In particular, I’ve generated some quotes that suggest that the idealization was what Turing was focusing on.
Yes, Turing machines are an idealization, but they’re meant to be an idealization of processes of computation we can carry out in the real world. That’s why computability is a useful notion to study, it corresponds to something we care about in reality. In contrast, a notion of computation which includes time travel or arbitrary oracles is less useful, because as far as we know those don’t exist. Regarding the point about time boundedness, yes Turing-computability does not exactly correspond to things we will be able to compute in reality(probably), but it’s a lot closer to reality than models of computation with oracles or time travel. Similarly, the Earth is not exactly spherical, but models which treat the Earth as spherical are a lot closer to reality than models which treat space as having 7 dimensions.

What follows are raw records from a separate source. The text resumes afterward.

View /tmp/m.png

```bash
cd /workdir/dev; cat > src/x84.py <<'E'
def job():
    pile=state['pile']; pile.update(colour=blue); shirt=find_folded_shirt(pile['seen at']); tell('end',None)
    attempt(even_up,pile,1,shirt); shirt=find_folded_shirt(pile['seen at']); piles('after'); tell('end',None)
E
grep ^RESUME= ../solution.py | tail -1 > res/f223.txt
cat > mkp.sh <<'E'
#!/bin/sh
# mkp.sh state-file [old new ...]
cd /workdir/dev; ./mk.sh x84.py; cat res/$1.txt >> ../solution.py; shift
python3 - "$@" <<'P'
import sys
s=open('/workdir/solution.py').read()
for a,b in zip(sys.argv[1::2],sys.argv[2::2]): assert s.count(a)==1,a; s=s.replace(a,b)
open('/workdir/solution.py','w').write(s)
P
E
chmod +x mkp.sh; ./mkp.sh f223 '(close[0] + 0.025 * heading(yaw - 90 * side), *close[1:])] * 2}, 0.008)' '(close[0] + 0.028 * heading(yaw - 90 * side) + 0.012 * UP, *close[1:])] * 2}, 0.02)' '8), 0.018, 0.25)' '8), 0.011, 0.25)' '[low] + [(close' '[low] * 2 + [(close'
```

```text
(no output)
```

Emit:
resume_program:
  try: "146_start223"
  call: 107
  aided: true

And while Turing gave some intuition for why the Church-Turing Thesis should hold, intuitions are not proof
I think this might be the core issue with your argument: the Church-Turing thesis is not the sort of thing you can prove or disprove mathematically. It’s an attempt at matching an informal concept with a set of axioms. You can’t prove or disprove a set of axioms, you can just choose sets which are more or less useful based on philosophical argument, empirical evidence, etc. Everybody who studies computability is aware that you can define alternative models of computation and study their properties, it’s just that those other models are considered less important because they can’t actually be built. If you want to convince people to change their notion of computability, you have to argue that your new definition is more useful for modeling something in reality they care about, trying to pull a ‘gotcha’ based on a list of requirements you made up yourself is pointless.
Yes, Turing machines are an idealization, but they’re meant to be an idealization of processes of computation we can carry out in the real world. That’s why computability is a useful notion to study, it corresponds to something we care about in reality.
The problem is by idealizing that away, we have made it much less useful. Universal Turing Machines as Turing defined them are basically in a similar class to ideas like arbitrary oracles or time travel: they require assumptions that basic physical constraints are fundamentally wrong.
In other words, idealization buys us too much power.
In particular, I disagree with this heavily:
Regarding the point about time boundedness, yes Turing-computability does not exactly correspond to things we will be able to compute in reality(probably), but it’s a lot closer to reality than models of computation with oracles or time travel.
Yes, technically UTMs are a little better at modeling computation, but it’s still much much farther than likely reality (this is so here), because it relies on certain assumptions being wrong, and any way this happens would likely imply that the other models of computation suddenly become more plausible. It’s a little less wrong, but there are other models which are way more accurate. In other words, the idealization is so unrealistic
If you want to focus on real life computation without having to leave theory, computational complexity already does that job. If you want to focus on near future reality, then complexity theory is best while not having to deal with a lot of messiness.
the Church-Turing thesis is not the sort of thing you can prove or disprove mathematically. It’s an attempt at matching an informal concept with a set of axioms.
I have two things to say here:
While Euclid’s axioms of geometry weren’t disproven, the intuitive notion that this represented the only valid/true geometry was broken, and I see a similar issue here.
Even then, there are other ways to get to the UTM using more formal definitions, and in the case where you just want to focus on UTMs, that’s fine, but don’t try to imply that it’s somehow universal/the only true model etc.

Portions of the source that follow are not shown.